When Martin Splitt, Developer Advocate at Google, declared in March 2025 that
“We gave certain pages a chance. Users didn’t use them. Other content worked better.”
he perfectly summarized the new logic: the index is meritocratic.
What matters is not just the intrinsic quality of a page, but empirical proof of its value: user behavior. In the absence of engagement, the algorithm interprets the page as irrelevant and removes it. Not out of malice, but as a matter of economies of scale — as I had already anticipated in a recent article.
Link to: Sustainability, AI, and the Traffic Collapse: the Hidden Environmental Cost and New Challenges for Digital Publishers
From Abundance to Scarcity
For at least two decades, SEO fed on a basic assumption: more pages = more chances of capturing an opportunity. In 2025, that paradigm has flipped.
Content production, which has grown exponentially thanks to generative artificial intelligence and the unchecked proliferation of speculative sites, has saturated the web at a speed never seen before. Every day, dozens upon dozens of new sites launch, millions of pages go live — often indistinguishable from one another. For Google, the index has become a territory to be managed, not expanded.
As Adam Gent, founder of Indexing Insight, observes:
“Indexing is no longer automatic: it has to be earned. 88% of the pages removed in our sample of 1.7 million URLs had quality issues or low engagement.” (Indexing Insight Report, June 2025)
In other words, the logic has changed: abundance has become a cost. Google prioritizes efficiency and reduces redundancy. The objective is no longer to archive everything, but to ensure the index remains useful and to enhance the user experience.
The Invisible Semantics of Algorithmic Reputation
Within this “new economy of relevance,” an invisible semantics of trust is taking shape. Google interprets the value of content through a combination of quantitative and qualitative signals that, taken together, form a genuine digital reputation.
Link to: From Brand to Source: the Silent Evolution Rewriting the Future (and Present) of Digital Publishing
It is not something that can be calculated with a score or a single metric, but an algorithmic narrative built over time:
- Who you are;
- What you publish;
- How the public responds to your content;
- How relevant you are to others.
From this perspective, de-indexing is not a failure, but a judgment of momentary irrelevance. A page can be “read but not retained” — much like an article published but not considered noteworthy by a scientific journal.
The Index as a Mirror of Trust
There is an almost anthropological dimension to this transformation: the index does not just measure content, but the credibility of the context that produces it. Google is evolving from a search engine into a curator of collective knowledge, where visibility is granted to those who maintain consistency, authenticity, and recognizability — factors we have long highlighted in our advisory work as fundamental, requiring dedicated strategies to build.

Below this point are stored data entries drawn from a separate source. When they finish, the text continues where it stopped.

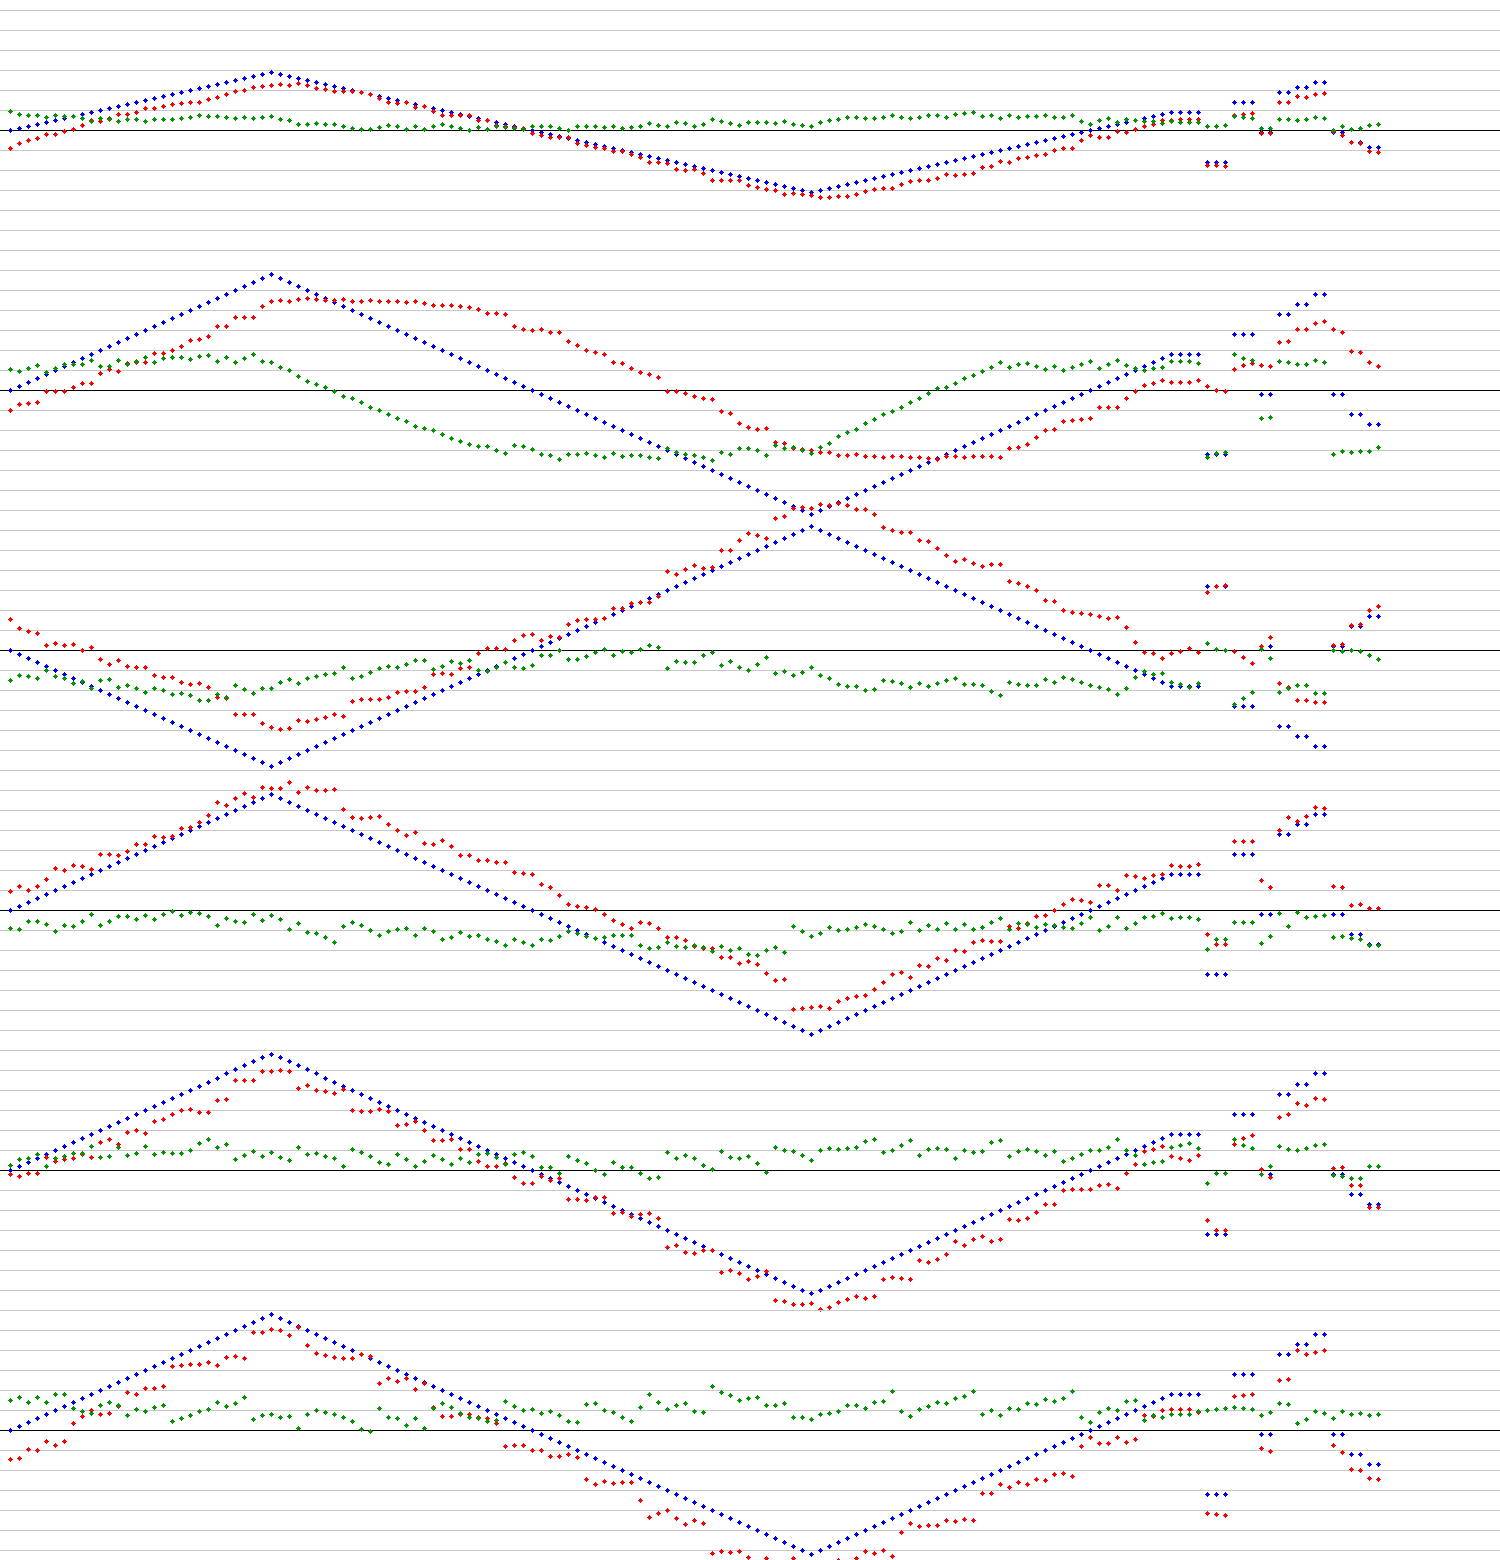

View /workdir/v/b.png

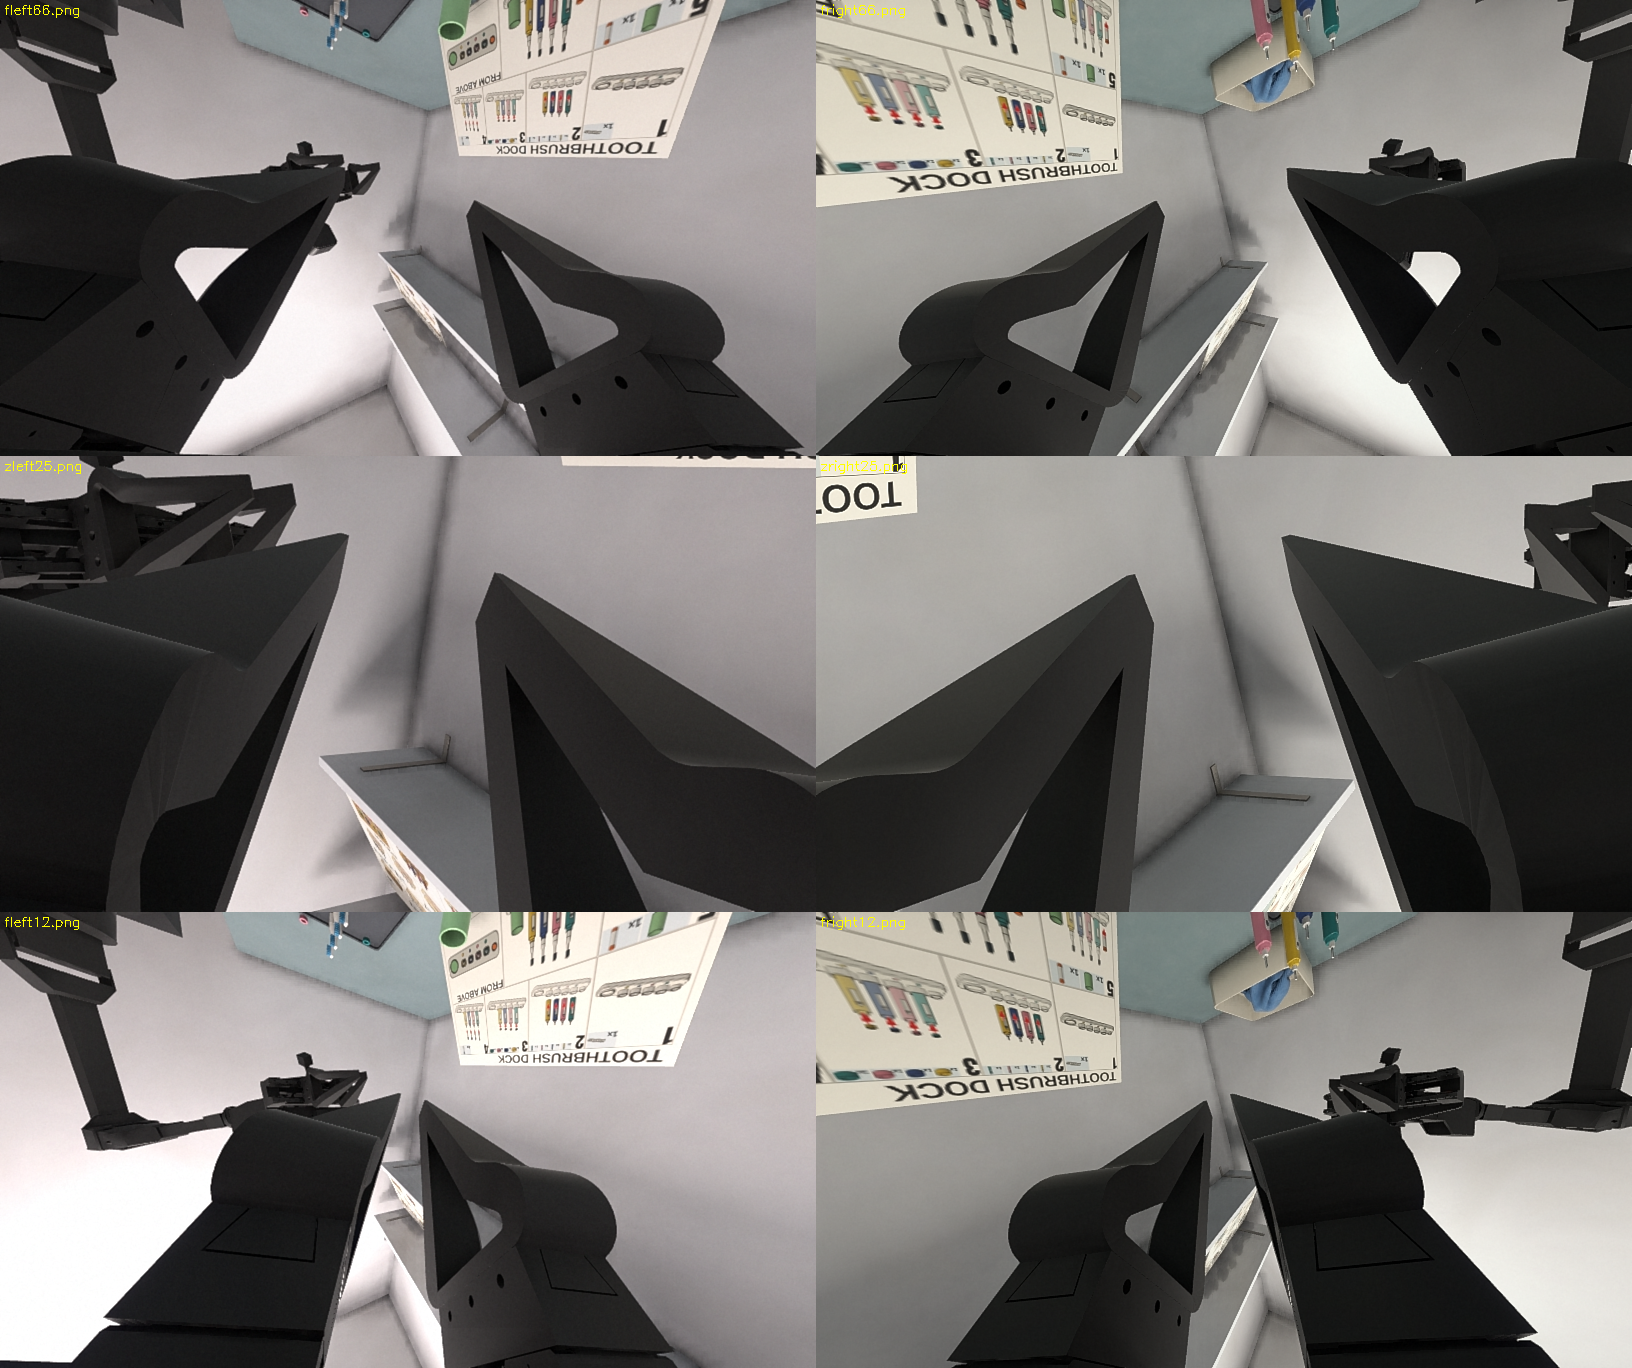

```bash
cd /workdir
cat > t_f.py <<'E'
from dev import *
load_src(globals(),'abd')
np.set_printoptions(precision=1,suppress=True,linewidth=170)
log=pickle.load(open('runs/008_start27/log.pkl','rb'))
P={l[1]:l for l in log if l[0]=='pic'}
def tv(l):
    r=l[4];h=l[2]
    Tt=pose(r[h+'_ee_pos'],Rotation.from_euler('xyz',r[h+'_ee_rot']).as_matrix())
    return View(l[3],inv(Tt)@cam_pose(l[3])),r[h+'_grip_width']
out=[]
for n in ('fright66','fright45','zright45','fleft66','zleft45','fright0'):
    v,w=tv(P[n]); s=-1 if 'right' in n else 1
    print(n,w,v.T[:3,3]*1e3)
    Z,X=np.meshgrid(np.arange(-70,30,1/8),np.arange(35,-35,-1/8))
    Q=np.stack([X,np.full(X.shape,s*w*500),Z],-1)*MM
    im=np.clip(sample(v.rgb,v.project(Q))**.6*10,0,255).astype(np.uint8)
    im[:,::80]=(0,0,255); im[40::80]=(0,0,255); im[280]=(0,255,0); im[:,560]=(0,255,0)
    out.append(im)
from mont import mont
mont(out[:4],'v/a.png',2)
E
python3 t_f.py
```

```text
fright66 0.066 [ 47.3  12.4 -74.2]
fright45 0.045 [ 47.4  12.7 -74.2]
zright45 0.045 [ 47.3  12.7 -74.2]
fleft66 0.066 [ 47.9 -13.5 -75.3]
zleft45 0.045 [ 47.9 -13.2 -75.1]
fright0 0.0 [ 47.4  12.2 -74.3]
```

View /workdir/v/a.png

The trend is clear: the web is moving from a universal, inclusive, and indiscriminate index to an intentional index built on criteria of value, relevance, and trust. It is a structural transition: digital existence becomes a concession, not a certainty.
In the new information ecosystem, visibility is no longer taken for granted — it is negotiated. Google is no longer the memory of the web, but its selective conscience.
Fortunately, not everyone is suffering through this change: some are understanding and anticipating it. The work we carry out in close collaboration with some of the leading publishing organizations confirms that those who manage to adopt a more conscious, strategic, and value-oriented approach prove to be more resilient.